Vizepräsidentin Edelgard Bulmahn:
Frau Kollegin, Sie müssen jetzt zum Schluss kommen.
(Michael Grosse-Brömer (CDU/CSU): Ja, das Gefühl hatte ich auch!)
Sabine Leidig (DIE LINKE):
Ich habe doch noch eine Minute.
Vizepräsidentin Edelgard Bulmahn:
Minus, Entschuldigung! Sie haben schon eine Minute überzogen.
(Heiterkeit und Beifall bei Abgeordneten der CDU/CSU, der SPD, der LINKEN und des BÜNDNISSES 90/DIE GRÜNEN)
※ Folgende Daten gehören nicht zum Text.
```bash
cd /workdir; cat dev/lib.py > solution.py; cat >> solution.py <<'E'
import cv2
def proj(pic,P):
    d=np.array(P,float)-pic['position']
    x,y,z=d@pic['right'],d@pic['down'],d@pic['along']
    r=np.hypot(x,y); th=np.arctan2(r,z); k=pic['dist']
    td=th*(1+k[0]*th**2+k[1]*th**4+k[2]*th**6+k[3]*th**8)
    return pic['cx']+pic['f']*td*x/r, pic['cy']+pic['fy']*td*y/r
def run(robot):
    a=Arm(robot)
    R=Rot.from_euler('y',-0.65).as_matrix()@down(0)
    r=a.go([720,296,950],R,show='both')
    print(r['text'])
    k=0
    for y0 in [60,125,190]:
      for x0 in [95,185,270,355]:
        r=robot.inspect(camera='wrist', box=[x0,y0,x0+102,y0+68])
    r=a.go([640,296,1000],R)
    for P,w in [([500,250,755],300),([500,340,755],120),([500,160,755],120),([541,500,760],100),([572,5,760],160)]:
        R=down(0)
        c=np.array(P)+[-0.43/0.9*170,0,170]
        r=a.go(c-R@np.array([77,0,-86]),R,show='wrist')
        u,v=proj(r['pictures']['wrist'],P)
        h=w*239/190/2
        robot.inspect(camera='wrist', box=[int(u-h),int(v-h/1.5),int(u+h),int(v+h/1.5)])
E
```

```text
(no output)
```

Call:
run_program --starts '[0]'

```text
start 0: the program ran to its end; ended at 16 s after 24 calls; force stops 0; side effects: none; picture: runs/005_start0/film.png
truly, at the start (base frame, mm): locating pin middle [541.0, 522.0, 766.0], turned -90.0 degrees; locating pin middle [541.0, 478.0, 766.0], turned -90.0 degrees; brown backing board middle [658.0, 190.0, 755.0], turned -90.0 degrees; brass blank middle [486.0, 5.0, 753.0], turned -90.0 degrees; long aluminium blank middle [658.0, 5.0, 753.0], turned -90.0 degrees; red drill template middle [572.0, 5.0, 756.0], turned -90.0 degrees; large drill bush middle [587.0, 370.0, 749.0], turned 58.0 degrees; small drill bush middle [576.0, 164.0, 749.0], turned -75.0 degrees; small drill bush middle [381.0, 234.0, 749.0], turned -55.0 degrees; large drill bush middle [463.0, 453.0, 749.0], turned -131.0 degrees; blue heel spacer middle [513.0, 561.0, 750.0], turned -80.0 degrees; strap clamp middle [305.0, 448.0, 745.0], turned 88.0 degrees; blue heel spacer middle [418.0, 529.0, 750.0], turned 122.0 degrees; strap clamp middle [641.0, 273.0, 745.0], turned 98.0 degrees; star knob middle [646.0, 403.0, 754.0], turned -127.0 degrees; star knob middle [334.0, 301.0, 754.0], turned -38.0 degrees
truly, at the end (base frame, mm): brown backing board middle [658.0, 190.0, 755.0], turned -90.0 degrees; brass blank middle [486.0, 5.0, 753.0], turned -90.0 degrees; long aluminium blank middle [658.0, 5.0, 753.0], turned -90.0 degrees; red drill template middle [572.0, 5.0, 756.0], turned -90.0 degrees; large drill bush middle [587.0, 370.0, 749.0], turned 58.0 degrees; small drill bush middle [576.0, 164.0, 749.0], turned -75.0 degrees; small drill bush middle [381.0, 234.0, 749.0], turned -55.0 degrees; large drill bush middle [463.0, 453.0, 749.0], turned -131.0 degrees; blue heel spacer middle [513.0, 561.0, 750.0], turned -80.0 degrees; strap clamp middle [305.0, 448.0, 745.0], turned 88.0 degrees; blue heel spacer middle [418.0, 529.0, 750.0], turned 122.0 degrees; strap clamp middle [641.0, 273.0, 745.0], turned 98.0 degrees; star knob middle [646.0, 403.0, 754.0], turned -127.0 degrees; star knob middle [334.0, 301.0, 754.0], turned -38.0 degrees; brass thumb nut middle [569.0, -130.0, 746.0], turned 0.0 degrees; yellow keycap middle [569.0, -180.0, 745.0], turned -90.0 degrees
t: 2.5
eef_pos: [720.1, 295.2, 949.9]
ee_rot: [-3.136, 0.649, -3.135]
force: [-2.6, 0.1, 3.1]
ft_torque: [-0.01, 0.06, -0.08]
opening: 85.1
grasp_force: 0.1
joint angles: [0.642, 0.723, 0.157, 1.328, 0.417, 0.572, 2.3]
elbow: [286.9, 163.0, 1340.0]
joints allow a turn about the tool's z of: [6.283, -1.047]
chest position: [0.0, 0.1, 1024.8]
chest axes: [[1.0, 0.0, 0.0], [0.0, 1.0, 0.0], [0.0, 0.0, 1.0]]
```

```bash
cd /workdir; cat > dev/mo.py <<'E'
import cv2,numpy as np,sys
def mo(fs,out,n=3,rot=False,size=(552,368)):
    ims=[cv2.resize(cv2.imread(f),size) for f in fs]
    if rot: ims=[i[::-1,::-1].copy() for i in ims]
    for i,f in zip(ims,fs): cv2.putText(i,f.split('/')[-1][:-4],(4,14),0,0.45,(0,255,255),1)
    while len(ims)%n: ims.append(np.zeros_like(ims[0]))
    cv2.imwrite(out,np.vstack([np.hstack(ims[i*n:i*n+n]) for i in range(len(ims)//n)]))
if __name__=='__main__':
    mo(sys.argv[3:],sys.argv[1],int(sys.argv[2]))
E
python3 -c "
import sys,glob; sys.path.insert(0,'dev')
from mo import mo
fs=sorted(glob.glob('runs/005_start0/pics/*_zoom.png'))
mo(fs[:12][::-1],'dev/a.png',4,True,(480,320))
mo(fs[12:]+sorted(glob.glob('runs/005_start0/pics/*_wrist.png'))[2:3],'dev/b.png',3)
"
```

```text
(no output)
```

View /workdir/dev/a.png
Sabine Leidig (DIE LINKE):
Oh, dann komme ich zum Schluss; pardon.
(Thomas Jarzombek (CDU/CSU): Vielleicht sollte man mehr Geld in Bildung investieren! - Michael Grosse-Brömer (CDU/CSU): Das Ding läuft rückwärts!)
Lassen Sie mich zum Schluss sagen, dass wir in unserem Antrag fordern, diesen Plan zurückzuziehen und ein wirklich alternatives Mobilitätskonzept vorzulegen, das das Verkehrswachstum beendet, den Verkehr zielgerichtet von den Straßen auf Schienen verlagert -
Vizepräsidentin Edelgard Bulmahn:
Frau Kollegin, kommen Sie jetzt bitte wirklich zum Schluss!
Sabine Leidig (DIE LINKE):
- und Mobilität im Einklang mit Klimaschutzzielen ermöglicht.
Danke.
(Beifall bei der LINKEN - Thomas Jarzombek (CDU/CSU): Wir sollten mehr Geld in Bildung investieren!)